The case came before the Pietermaritzburg high court on Thursday and was adjourned to next month.

The woman, Marashni Cattigan, who died four days after she was suspended from the society, belonged to the Old Mutual Superfund Provident Fund.

Amarvetha Sewkuran, chairperson of the society, said in court papers that she suspects that Cattigan committed suicide as no one was found responsible for her death.

Cattigan was employed in 2017 as an acting manager at the society’s regional facility in Pietermaritzburg. In light of her position, she was permitted to effect payments from the regional committee’s bank account.

In December 2018, there were no funds available to pay the salaries of the staff at the facility. The then chairperson of the society, Zak Jacoob, sent a letter to staff informing them that their services were to be terminated on January 31, 2019, said Sewkuran.

The society’s regional committee requested that the decision be stayed as attempts would be made to increase fund­raising efforts and raise the money to pay the salaries.

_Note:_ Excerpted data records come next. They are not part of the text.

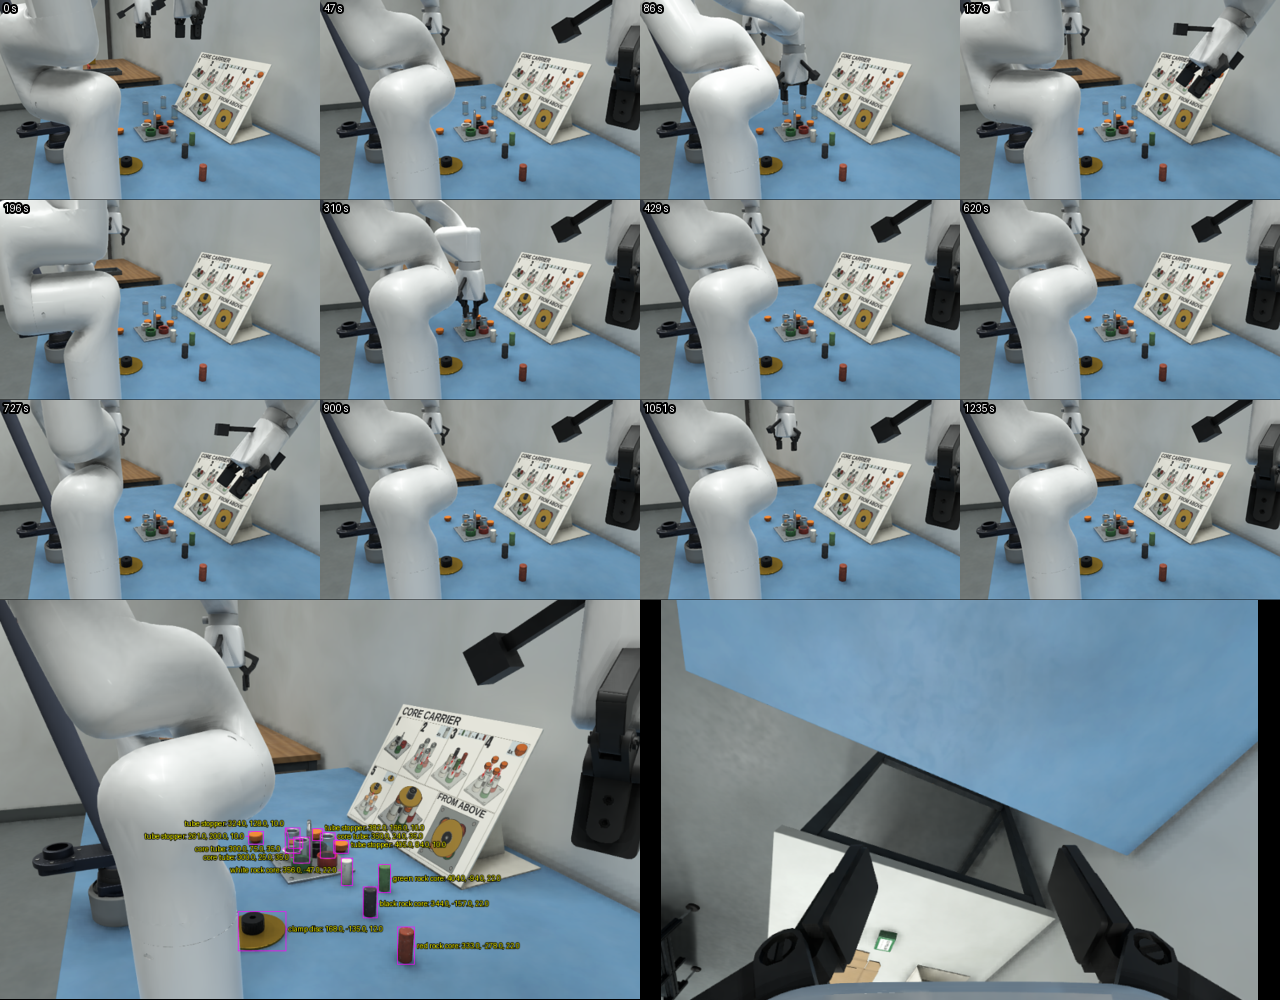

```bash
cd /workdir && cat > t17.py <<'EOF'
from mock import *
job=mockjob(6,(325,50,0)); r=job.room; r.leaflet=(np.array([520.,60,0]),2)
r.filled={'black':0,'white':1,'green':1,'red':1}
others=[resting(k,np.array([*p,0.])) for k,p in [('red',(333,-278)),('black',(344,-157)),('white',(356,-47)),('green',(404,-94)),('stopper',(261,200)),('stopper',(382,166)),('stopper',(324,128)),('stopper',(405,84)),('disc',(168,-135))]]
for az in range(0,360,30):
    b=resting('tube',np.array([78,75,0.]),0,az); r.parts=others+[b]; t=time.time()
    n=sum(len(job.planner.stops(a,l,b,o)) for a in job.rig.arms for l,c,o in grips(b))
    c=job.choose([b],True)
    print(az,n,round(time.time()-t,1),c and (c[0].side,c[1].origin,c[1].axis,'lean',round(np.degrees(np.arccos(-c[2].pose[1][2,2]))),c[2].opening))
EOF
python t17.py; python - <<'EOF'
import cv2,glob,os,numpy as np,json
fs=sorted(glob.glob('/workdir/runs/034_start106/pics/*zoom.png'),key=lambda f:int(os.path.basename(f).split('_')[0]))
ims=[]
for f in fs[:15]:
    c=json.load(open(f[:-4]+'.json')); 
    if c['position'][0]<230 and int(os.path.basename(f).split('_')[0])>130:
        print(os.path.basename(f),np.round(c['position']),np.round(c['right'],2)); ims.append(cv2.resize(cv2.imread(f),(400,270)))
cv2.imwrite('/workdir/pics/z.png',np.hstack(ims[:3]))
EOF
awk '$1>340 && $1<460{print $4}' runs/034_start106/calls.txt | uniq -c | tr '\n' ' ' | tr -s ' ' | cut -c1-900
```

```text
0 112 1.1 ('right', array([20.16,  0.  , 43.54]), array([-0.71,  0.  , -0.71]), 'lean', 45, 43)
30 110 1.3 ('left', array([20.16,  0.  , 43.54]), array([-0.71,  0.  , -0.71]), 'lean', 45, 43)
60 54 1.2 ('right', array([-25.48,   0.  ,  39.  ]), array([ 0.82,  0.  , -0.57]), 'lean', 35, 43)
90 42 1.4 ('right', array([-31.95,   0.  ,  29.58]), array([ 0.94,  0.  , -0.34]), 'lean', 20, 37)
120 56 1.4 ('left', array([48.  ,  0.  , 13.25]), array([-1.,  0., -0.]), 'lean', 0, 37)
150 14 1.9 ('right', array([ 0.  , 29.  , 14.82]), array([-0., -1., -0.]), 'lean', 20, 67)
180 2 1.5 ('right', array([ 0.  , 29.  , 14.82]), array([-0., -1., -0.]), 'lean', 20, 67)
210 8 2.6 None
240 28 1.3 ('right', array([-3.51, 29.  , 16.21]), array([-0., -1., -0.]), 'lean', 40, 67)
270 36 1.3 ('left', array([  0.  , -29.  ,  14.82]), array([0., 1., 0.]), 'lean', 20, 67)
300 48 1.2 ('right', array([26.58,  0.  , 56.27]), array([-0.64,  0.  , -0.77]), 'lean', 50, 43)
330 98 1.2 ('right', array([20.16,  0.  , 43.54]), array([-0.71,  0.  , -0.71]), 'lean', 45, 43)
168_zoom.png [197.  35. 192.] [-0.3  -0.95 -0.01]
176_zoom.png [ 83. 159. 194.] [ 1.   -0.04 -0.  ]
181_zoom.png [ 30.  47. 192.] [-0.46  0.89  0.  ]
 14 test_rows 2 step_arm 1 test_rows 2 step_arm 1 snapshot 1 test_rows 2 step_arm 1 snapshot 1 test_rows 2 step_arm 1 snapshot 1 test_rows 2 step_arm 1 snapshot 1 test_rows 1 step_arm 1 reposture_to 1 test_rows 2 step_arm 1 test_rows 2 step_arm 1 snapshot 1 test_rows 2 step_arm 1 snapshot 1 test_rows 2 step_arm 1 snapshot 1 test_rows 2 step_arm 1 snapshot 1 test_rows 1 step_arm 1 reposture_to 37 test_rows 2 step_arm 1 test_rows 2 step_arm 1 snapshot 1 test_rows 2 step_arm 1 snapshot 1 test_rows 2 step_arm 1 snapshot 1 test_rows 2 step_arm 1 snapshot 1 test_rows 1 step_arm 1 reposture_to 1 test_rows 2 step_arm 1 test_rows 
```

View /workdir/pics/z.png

Upon further investigations by the society, it was found that an unauthorised transfer of R65 000 was effected by Cattigan from the society’s bank account into her own account. “Soon after the transfer of these funds was made, we were informed by the deceased, she went on a holiday to India,” she said.

Cattigan was suspended with immediate effect and without pay, and on February 4 she confessed that she had stolen the money and there is a recording of this. “Further investigations revealed that a total of R620 503 had been stolen by the deceased,” said Sewkuran.

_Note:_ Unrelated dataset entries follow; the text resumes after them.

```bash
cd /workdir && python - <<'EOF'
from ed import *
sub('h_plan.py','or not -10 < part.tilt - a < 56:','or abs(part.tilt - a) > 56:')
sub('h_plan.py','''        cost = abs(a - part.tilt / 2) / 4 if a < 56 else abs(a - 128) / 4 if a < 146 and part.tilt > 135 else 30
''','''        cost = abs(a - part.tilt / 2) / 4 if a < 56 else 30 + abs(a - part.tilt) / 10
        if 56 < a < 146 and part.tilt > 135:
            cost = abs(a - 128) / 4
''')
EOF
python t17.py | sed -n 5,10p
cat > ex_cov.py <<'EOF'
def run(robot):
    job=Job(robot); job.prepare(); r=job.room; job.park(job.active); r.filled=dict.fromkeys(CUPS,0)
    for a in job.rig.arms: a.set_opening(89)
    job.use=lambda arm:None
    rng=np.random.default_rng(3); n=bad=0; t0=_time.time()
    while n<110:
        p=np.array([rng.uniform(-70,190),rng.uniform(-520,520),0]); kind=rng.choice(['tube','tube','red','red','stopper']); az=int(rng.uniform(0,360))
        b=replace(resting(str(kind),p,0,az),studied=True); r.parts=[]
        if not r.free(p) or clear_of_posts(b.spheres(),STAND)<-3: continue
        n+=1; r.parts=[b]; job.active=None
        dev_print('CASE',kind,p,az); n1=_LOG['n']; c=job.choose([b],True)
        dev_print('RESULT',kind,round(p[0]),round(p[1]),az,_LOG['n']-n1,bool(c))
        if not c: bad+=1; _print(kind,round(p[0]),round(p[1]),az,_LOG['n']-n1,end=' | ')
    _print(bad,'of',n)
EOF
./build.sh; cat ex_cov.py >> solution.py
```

She said the pension payout is R474 424 and she believes that there is not enough money in Cattigan’s estate to satisfy the claim of R629 503.

If the pension is paid out, the society will have no way of recovering its losses from her estate.

The society, she added, relies mainly on donations from the public for the running of the Pietermaritzburg branch. It was only able to keep its doors open to the “poor, blind and deaf” people it serves from loans that were made by the Durban branch of the society.

This, said Sewkuran, has impacted on the Durban branch and services provided by the society. The whole of KZN will be compromised if the pension proceeds are paid out and the society is not able to recover the stolen money from the pension proceeds.

In March last year The Witness reported that the director of the society, Shamilla Surjoo, was fired after it emerged that millions of rands belonging to the organisation was embezzled on her watch.

Yacoob said alarm bells were rung last January when R100 000 went missing from the account. Over a six-year period, an estimated R12 million was stolen. “Upon close inspection, we discovered that there was an online banking facility that was being used for illegal transactions,” Yacoob said at the time.